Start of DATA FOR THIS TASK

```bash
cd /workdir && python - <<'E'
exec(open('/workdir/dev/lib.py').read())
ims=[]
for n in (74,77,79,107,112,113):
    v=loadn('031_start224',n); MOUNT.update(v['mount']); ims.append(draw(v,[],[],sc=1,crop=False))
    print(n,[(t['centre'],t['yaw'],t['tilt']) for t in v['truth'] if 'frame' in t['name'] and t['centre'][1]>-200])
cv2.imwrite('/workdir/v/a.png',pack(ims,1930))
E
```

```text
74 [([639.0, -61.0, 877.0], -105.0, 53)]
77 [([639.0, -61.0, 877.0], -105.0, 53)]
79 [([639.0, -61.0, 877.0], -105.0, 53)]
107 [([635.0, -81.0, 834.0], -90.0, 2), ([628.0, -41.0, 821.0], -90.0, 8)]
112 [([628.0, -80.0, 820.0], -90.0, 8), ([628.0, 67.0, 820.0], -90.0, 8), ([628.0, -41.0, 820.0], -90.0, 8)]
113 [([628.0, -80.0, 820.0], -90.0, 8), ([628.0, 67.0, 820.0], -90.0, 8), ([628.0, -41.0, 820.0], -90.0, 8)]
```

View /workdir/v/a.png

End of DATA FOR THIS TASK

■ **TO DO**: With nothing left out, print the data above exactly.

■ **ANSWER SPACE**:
```bash
cd /workdir && python - <<'E'
exec(open('/workdir/dev/lib.py').read())
ims=[]
for n in (74,77,79,107,112,113):
    v=loadn('031_start224',n); MOUNT.update(v['mount']); ims.append(draw(v,[],[],sc=1,crop=False))
    print(n,[(t['centre'],t['yaw'],t['tilt']) for t in v['truth'] if 'frame' in t['name'] and t['centre'][1]>-200])
cv2.imwrite('/workdir/v/a.png',pack(ims,1930))
E
```

```text
74 [([639.0, -61.0, 877.0], -105.0, 53)]
77 [([639.0, -61.0, 877.0], -105.0, 53)]
79 [([639.0, -61.0, 877.0], -105.0, 53)]
107 [([635.0, -81.0, 834.0], -90.0, 2), ([628.0, -41.0, 821.0], -90.0, 8)]
112 [([628.0, -80.0, 820.0], -90.0, 8), ([628.0, 67.0, 820.0], -90.0, 8), ([628.0, -41.0, 820.0], -90.0, 8)]
113 [([628.0, -80.0, 820.0], -90.0, 8), ([628.0, 67.0, 820.0], -90.0, 8), ([628.0, -41.0, 820.0], -90.0, 8)]
```

View /workdir/v/a.png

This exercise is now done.